Updated: Jul 14, 2018


“Our worst bad habit is our thinking.”

                                                  Elisha Goldstein


Elisha Goldstein’s book, Uncovering Happiness – Overcoming Depression with Mindfulness and Self-Compassion (Atria Books, 2015, 262 pages), is an excellent research based as well as clinically proven self-help book. Although Goldstein’s title seems to limit his book’s focus to overcoming depression, I believe it has a much broader reach.


Folks with attention deficits, anxiety, learning challenges, as well as the typical person meandering through life could reap significant benefit from reading Goldstein’s book.


He highlights three current tenets of psychology, spirituality, and personal growth that can influence happiness.

  • Neuroplasticity:  the brain’s capacity to grow and change throughout life.

  • Mindfulness: the mental state of focusing on the present moment, enhanced by the practice of meditation.

  • Cognitive Therapy: a method of changing our brains and subsequently changing our negative thinking.

In Uncovering Happiness, Dr.
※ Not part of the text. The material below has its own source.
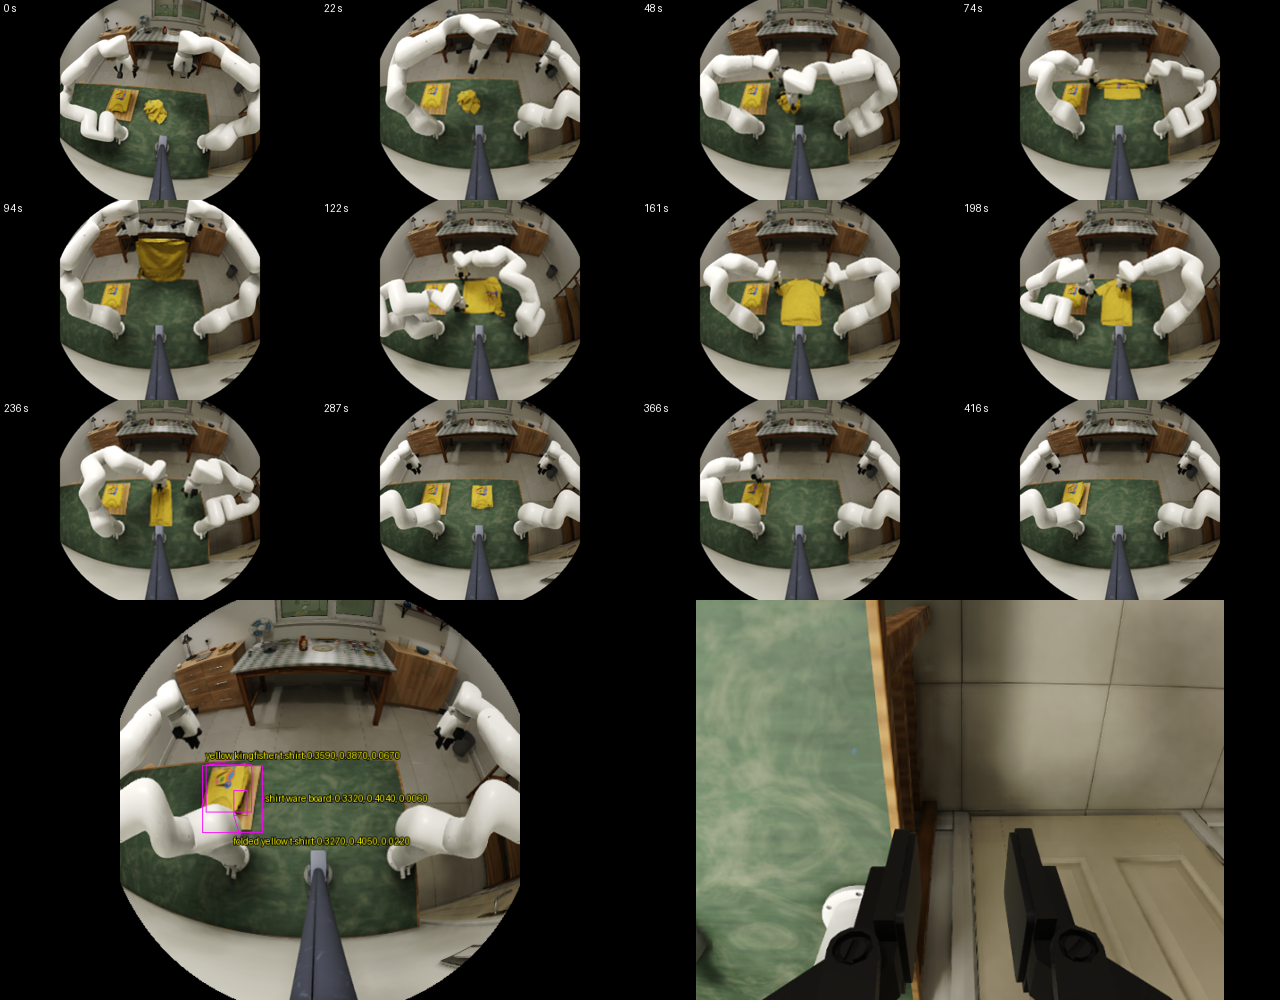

Goldstein describes five natural anti-depressants (I would also say five natural methods to lessen anxiety) and how we can use them to promote happiness. His own words explain them best.


Mindfulness “trains our brains to break free from rumination, turn down the volume on fear, and become less reactive to startling and even painful experiences of life, including negative thoughts and difficult emotions.”





Self-compassion “is acknowledging the pain and then supporting ourselves as we feel the pain… we can train our brains to respond automatically to difficult emotions with a 180-degree shift of self-compassion.”





Purpose:  …”people feel happy when they experience purpose, meaning, and growth.”








Play: “Play is an ancient, voluntary, inherently pleasurable, apparently purposeless activity and process that is undertaken for its own sake, and that strengthens our muscles and our social skills, fertilizes brain activity, tempers and deepens our emotions, takes us out of time and enables a state of balance and poise.”




Mastery “is a state of being rather than a process of growing and learning how to get continuously better at something.  This mindset is what creates the most dramatic changes in the brain.  Achieving self-compassion is a performance goal.  Being able to practice self-compassion is a learning goal.”



Goldstein goes on to explain how we can engage each anti-depressant with specific strategies, behaviors and thought processes that can help us incorporate each area into our lives while revealing greater happiness.  Most of the work entails thought alone – or as he says “mindset.”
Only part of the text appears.